The mantle of the Blessed Mother now wraps around the interior of the shrine itself, enlivened with Aztec symbols representing Saint Juan Diego. From the mantle, roses spill across the wall in a cascade of colors streaming from the image of Our Lady of Guadalupe that hangs at the shrine’s center. Father Guest describes the transformation of the space by Buendia’s work.
The artwork enfolds the visitor with the message that “I am your mother; I want to wrap you in my compassionate arms,” Father Guest says. Ultimately, “the story leads to faith in her Son.” And he points out that the Lindenwold parish represents the only shrine to our Lady of Guadalupe in the Diocese of Camden and the state of New Jersey. He envisions it as a pilgrimage site.

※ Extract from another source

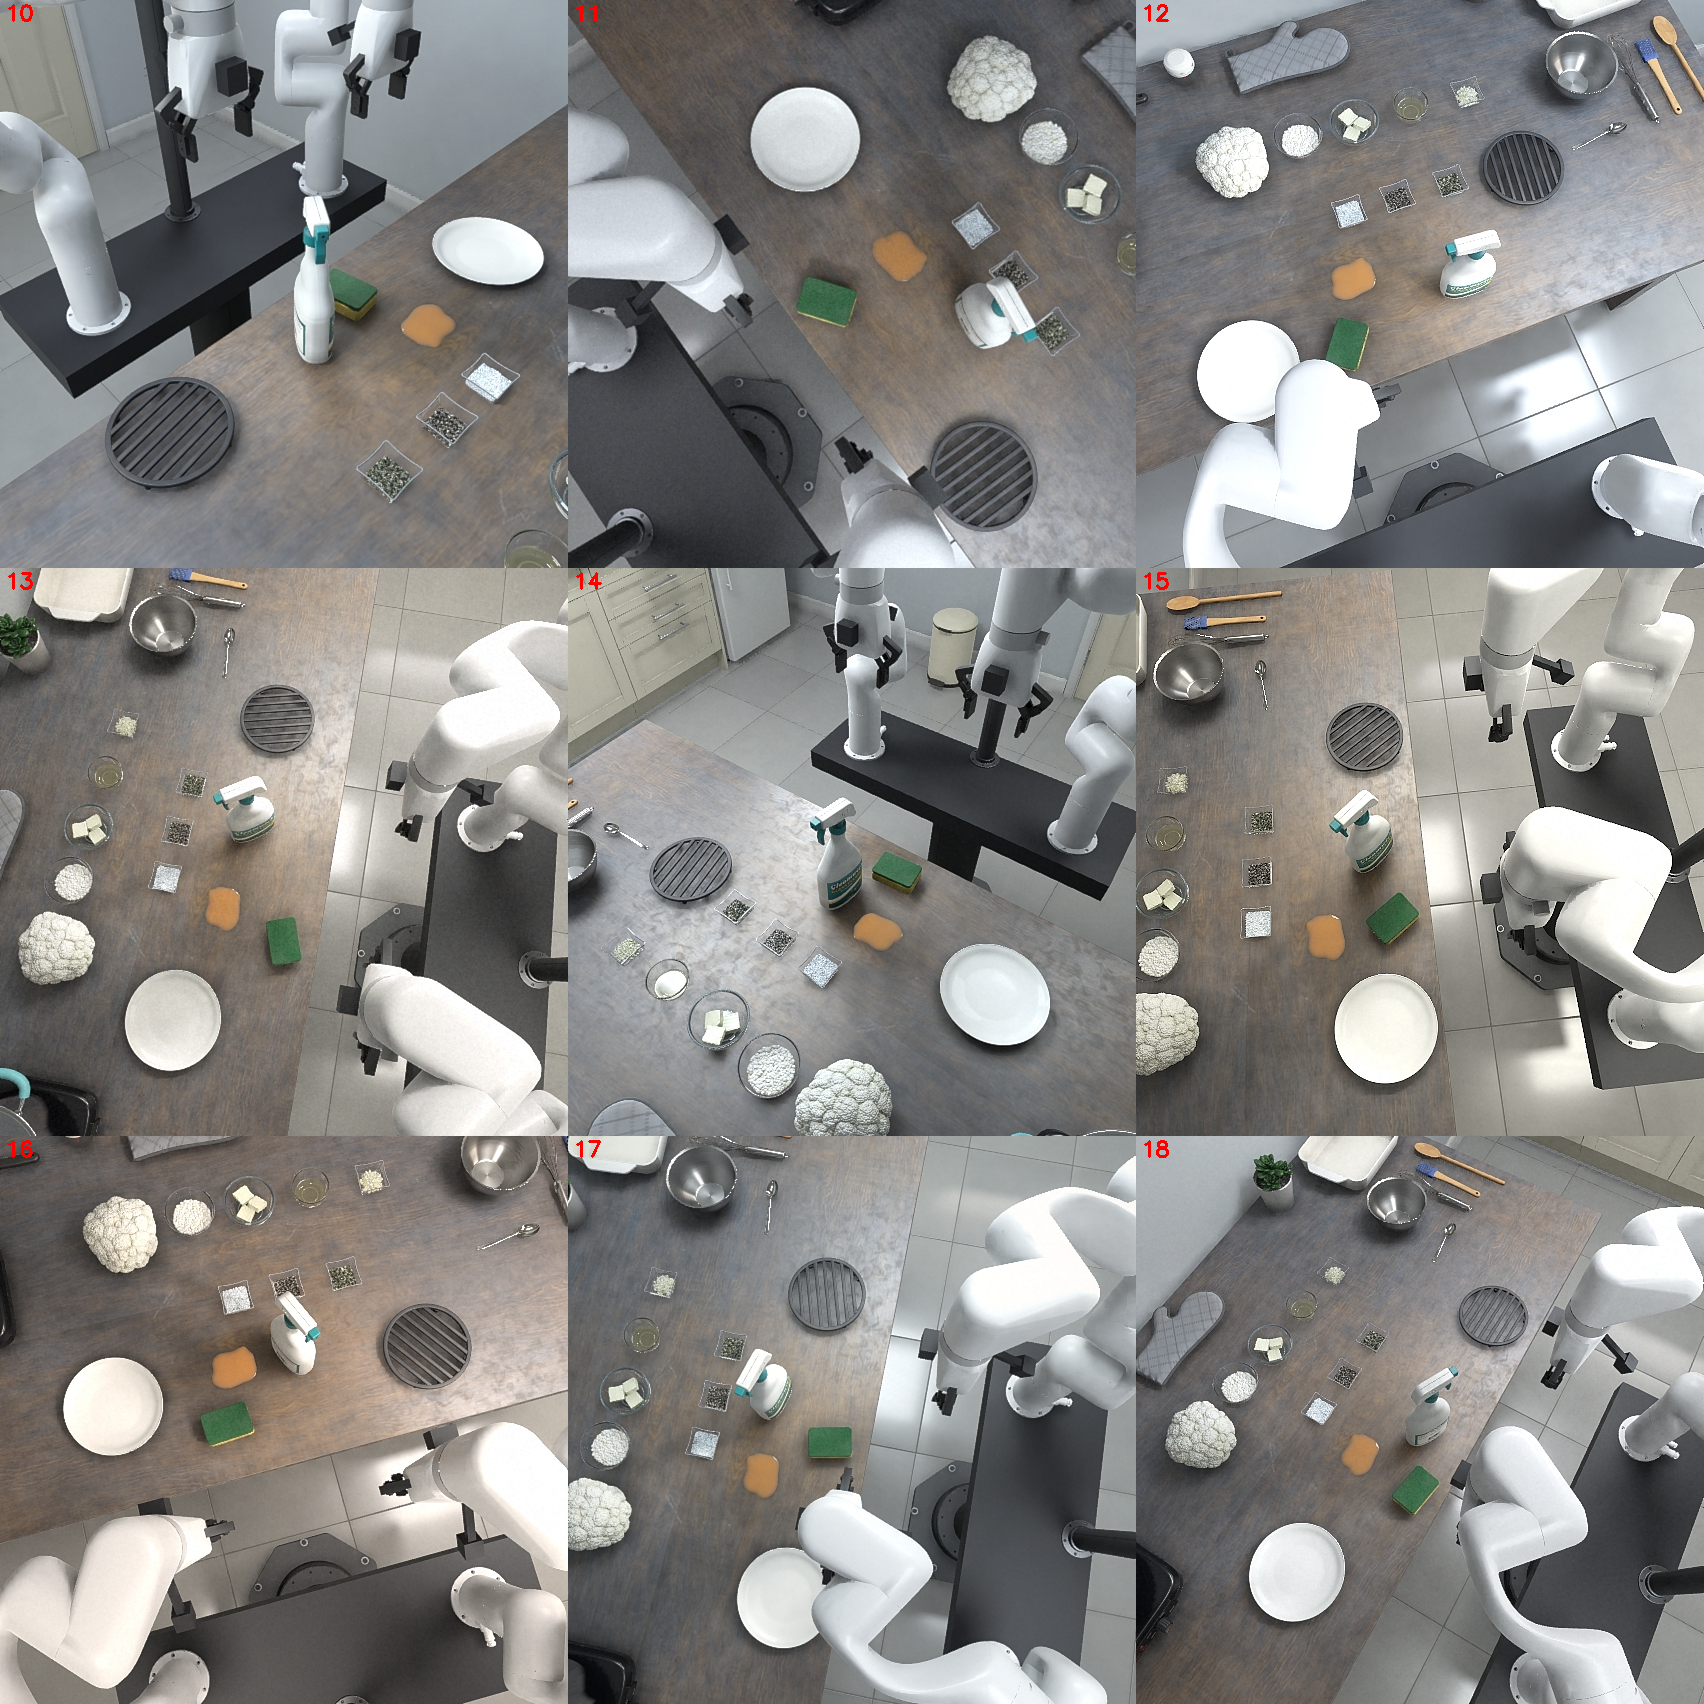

For Buendia, the work is not just satisfying — it fulfills his life’s purpose. “I’m a layman for the church,” he says. “With my work, I tell a story.”
And his work can be found around the globe, in South America, Mexico, Africa, Australia and in the archives at Christ Church along with the work of Michelangelo and other masters. Of particular significance are six murals Buendia painted in Coachella, in Southern California, inspired by the work of those he calls the “Big Five”: Diego Rivera, David Alfaro Siqueiros, Gabriel Orozco, Frida Kahlo and Rufino Tamayo, all giants of the Mexican Muralist movement.
Buendia’s work has also been inspired by his family’s close friendship with the late César Chávez, founder of the United Farm Workers who reached his peak of influence in the 1960s and ‘70s as the legendary, sometimes controversial, champion of the labor rights movement. “All that he did,” Buendia says, pointing gently to the image of Our Lady of Guadalupe, “was inspired by her.”
And for Buendia, these many sources of inspiration will draw him back to the West Coast sometime in the late spring of 2017. He’ll be doing restoration work on one of his earlier murals in Coachella before he and Darlanne finally head back to their current home in Washington State later that year.
“It’s a journey for me to create my work,” he says with a smile.